Joignant les mains au milieu du tableau, la mère de Dieu annule la terrible distance qui maintenait écartelés, sur la croix, les bras de Jésus. Symptomatiquement, cette peinture qui fait se raccorder le règne céleste des vérités intangibles au désordre du monde voué à la mort, veut être le lieu où la chute, portée à son maximum d’intensité, appelle la nécessaire contrepartie de la Résurrection. Image enluminée du malheur comme promesse de Réparation. Quasi incrustés sur le firmament, les personnages, qui surplombent le corps torturé du Fils de l’Homme (maintenu, avant même que d’être mis au tombeau, sous la ligne d’horizon), pleurent à jamais. Au vrai, assimilable en cela à une invocation, le tableau est le dispositif par lequel sont mis en regard deux ordres de réalité que tout sépare et que Marie, dans son essentielle verticalité, est seule capable de rassembler, c’est-à-dire, à la lettre, de symboliser. Aussi, la couleur du ciel est-elle également celle des cieux, et la Jérusalem (au fond, derrière saint Jean) se présente-t-elle, tout à la fois, terrestre et céleste. Dans ce théâtre de la douleur, que nul dolorisme, cependant, ne vient contaminer, mais où percent l’expressionnisme d’une époque traumatisée par les ravages de la peste, l’âpreté du traitement pictural, alliée à la plus sobre des gestuelles, modèle l’une des oeuvres majeures de la spiritualité médiévale.

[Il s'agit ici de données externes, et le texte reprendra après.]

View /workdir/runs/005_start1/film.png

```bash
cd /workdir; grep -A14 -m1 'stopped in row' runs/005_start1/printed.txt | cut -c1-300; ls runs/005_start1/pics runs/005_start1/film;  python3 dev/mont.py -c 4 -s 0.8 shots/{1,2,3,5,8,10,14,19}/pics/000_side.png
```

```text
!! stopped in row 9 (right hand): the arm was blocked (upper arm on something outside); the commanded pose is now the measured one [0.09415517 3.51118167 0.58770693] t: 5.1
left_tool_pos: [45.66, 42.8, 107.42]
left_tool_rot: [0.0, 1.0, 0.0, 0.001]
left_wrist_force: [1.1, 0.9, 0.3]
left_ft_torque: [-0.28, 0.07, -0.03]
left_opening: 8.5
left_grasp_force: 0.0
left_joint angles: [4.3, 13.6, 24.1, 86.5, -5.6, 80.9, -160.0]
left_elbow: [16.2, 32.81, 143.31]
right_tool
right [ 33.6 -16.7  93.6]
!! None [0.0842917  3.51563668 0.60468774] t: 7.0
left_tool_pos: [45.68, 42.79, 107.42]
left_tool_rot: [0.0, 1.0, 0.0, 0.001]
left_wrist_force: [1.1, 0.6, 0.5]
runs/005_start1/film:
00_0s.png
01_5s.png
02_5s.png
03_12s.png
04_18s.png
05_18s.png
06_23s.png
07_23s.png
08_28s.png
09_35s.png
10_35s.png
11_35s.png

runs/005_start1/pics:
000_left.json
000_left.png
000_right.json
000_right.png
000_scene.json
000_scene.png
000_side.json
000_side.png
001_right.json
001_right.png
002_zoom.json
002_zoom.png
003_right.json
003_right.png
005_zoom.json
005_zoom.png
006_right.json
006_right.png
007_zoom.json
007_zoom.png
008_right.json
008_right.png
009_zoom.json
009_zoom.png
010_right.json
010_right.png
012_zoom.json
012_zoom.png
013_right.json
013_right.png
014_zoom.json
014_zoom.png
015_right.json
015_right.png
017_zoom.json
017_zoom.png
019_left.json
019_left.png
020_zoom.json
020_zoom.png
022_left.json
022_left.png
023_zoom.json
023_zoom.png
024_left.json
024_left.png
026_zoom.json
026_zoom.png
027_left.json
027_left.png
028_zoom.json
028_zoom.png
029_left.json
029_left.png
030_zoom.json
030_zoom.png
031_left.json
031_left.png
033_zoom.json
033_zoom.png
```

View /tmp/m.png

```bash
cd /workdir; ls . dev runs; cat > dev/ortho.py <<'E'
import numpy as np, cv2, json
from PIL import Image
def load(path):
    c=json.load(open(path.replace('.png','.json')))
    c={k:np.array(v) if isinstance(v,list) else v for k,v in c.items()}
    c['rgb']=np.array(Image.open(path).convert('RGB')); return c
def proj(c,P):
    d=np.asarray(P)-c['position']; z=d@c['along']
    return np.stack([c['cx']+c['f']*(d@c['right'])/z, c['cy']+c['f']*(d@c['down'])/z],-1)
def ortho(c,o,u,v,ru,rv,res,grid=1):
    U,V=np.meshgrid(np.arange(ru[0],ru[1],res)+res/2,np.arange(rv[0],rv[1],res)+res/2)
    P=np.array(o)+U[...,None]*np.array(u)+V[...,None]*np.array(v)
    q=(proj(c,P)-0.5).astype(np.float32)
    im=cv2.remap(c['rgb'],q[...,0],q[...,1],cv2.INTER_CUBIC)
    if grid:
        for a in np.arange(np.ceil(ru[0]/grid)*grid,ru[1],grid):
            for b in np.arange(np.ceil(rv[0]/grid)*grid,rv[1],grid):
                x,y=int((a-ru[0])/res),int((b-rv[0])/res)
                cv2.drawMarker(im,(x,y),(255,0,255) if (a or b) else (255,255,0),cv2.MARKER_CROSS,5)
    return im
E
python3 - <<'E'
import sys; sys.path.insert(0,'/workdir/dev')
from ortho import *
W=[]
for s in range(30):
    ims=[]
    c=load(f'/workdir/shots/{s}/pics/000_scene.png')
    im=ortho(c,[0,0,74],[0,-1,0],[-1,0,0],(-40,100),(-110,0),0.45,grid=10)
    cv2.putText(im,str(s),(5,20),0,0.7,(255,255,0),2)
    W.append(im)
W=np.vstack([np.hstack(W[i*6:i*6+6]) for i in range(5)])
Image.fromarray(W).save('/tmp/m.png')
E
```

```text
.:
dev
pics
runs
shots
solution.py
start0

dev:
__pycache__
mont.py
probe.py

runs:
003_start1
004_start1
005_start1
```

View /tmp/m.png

Jean qui, à l’instar du donateur, présente un visage aux traits personnalisés, conserve malgré tout cet air d’absorption particulier aux visages gothiques (ses doigts posés sur les rayons de l’aura du Christ semblent jouer de quelque divin instrument) ; Madeleine qui sanglote dans un linge aussi savamment plissé qu’une étoffe de Zurbaràn se profile comme le font les figures de l’art des bois peints italiens ; plus nordique (peut-être à cause de la coiffe), la Vierge, qui doit beaucoup à la statuaire, imprime à l’ensemble peint une sévérité que le raffinement général de la facture, paradoxalement, n’entame pas. A gauche, enfin, c’est-à-dire à la droite de la divinité mais à un degré plus bas que l’ensemble sculptural de la Pietà, le donateur s’est fait portraiturer. IL est au groupe divin ce que Marie, ici, est au Père : un intercesseur. Le regard fixé vers un ailleurs qui ne peut être que la scène elle-même, l’orant nous signifie son peu de réalité (il est à la marge), comparé à la force silencieuse de cet incomparable lamento peint.
Isolé sur ce fond d’éternité légué par Byzance, la déploration qu’a peinte Quarton inscrit ses personnages dans un univers où le réalisme est la marque d’une pensée qui, quoique ouverte à la complexité des apparences, n’a pas encore rompu avec la simplicité des Primitifs.